Aquí la pandilla es una amenaza y dejaros un poco libres equivale a abandonaros. ¡Acepté que el mundo se colara entre tú y yo y mira, Adama mía, mira adónde te ha llevado el mundo! ¡Mira adónde te ha arrojado! Aquí, a los viejos nos escupís, os resultamos más extraños que cualquier adolescente que enarbole vuestras señas de identidad, que repita, como un imbécil, las pobres palabras que os sirven de refugio, ese alambre de espino vuestro en el que nos desollamos.

Y ¿cómo podríais respetarnos? A nosotros que os mantenemos, a nuestro pesar, entre torres grises y deterioradas, a nosotros que hemos creído que es posible educar a un hijo sin mostrarle nunca el horizonte. / y la Cindy se pasó de lista; quería quitarle el churri a ZorA. Estaba claro que se lo quería quitar. Para empezar no habla igual cuando él… No hablaba igual, y ya no hablará más, joder… cuando veía que el Kev estaba allí con esa pinta de pijo encantado de conocerse, no sé qué coño le ve Zo, pero vale, esas cosas no se pueden explicar y yo paso de criticarlo, cierro el pico y cuando veo que la Cindy empieza a hacerse la gatita en cuanto el tío se presenta, se ríe como una tonta, se toca el pelo de rubia de bote, que se le ve en las raíces, vaya una horterada, y saca culito, entonces a unos les apetece meterle mano y a otros un patadón, yo prefiero el patadón. /

La vida que no tuviste tiempo de conocer, mi primera y única vida de verdad, no tenía la opulencia con la que soñáis, pero en nuestro país, en ese trocito nuestro de Tierra Negra sobre la que nunca se abatió la hambruna, teníamos lo esencial antes de que las hordas de supuestos rebeldes comenzasen sus estragos.

Nunca he olvidado que estamos aquí no para ser felices, sino porque allí simple y llanamente no habríamos vivido.

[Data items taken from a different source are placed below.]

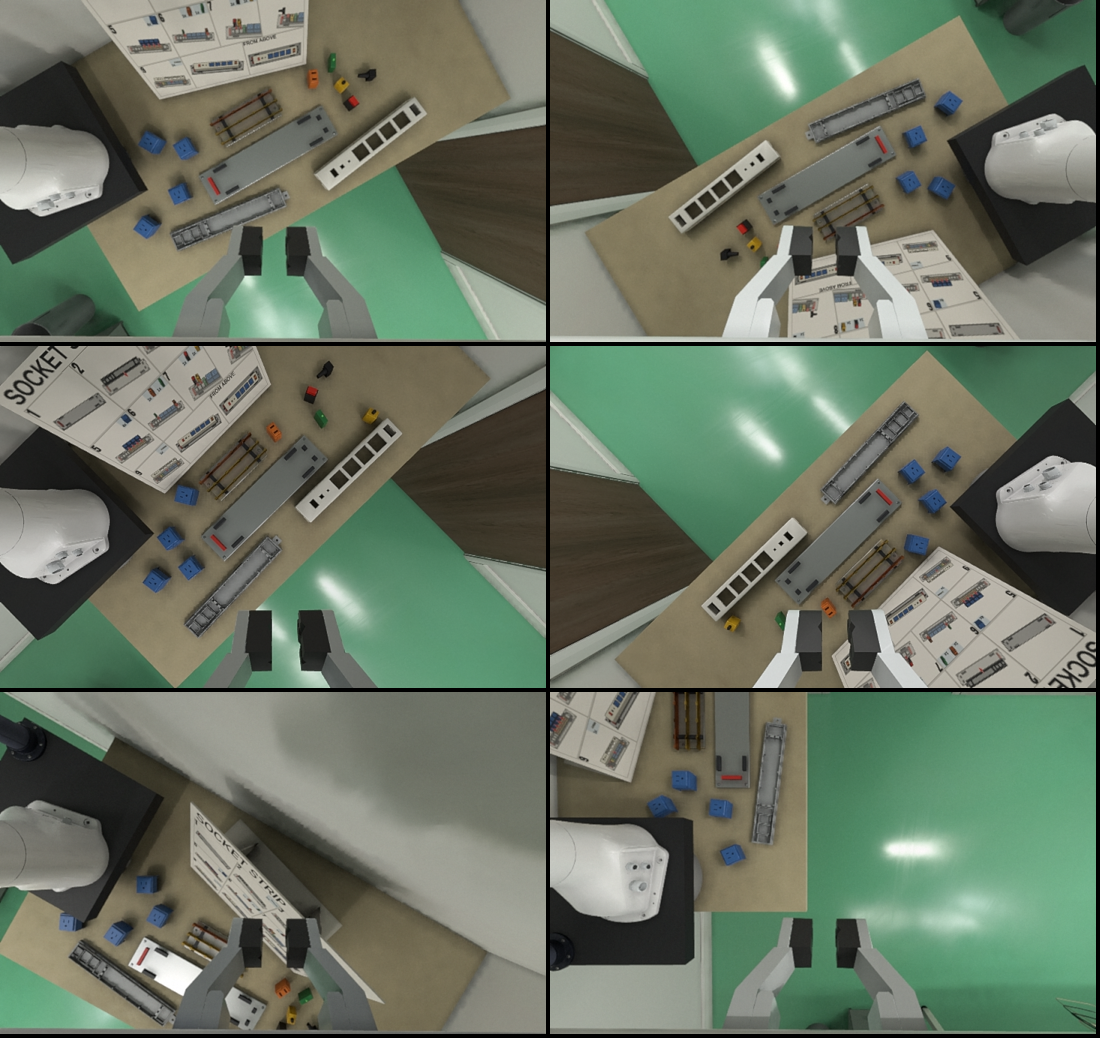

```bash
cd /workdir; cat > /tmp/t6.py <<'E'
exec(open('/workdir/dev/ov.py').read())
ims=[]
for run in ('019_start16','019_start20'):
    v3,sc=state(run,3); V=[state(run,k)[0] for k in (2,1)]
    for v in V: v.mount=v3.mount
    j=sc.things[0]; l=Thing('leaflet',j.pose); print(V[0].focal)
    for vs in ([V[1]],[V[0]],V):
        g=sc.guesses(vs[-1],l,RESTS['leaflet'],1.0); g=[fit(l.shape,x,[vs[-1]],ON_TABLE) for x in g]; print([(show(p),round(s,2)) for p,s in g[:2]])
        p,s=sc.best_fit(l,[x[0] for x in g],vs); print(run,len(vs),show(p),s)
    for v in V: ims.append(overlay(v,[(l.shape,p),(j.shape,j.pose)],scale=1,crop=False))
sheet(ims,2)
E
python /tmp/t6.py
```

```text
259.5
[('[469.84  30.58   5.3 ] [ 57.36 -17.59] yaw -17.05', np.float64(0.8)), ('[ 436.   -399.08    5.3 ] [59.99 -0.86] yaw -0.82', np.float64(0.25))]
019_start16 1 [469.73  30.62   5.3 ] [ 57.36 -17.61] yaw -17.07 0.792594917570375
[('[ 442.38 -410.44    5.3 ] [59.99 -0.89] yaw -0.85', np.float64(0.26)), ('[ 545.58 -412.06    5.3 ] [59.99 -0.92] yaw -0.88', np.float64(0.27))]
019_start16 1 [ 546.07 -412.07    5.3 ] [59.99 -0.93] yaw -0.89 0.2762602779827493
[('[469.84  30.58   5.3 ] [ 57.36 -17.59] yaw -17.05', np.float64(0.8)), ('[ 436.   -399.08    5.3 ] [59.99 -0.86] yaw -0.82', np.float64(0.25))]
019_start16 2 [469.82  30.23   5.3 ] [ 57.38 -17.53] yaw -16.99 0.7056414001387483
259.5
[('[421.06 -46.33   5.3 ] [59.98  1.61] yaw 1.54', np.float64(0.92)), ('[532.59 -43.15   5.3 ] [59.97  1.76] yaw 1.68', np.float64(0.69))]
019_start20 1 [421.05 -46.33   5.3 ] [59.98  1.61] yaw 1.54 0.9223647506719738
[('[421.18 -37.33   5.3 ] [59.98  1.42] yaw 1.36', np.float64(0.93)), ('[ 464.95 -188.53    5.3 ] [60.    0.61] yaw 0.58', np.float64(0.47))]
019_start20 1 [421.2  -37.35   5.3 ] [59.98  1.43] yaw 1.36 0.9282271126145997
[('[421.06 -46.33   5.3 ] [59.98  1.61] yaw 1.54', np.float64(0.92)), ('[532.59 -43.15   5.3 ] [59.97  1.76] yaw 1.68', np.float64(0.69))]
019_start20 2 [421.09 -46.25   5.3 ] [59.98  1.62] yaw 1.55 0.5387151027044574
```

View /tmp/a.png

Tú, a quien nunca he explicado que el día a día mediocre, contando cada céntimo, el piso con paredes de papel por las que se cuelan los humores ­vecinos, donde nos cruzamos casi sin hablarnos, y las zonas de hierba rala entre hormigón, donde se suponía que jugabais, son también nuestra salvación; tú que aquí te asfixias como en un monstruoso potro de sujeción, ¿cómo no ibas a ponerte a dar coces? Yo no quería que compartieras mi dolor. Yo quería que, para ti al menos, todo comenzara aquí.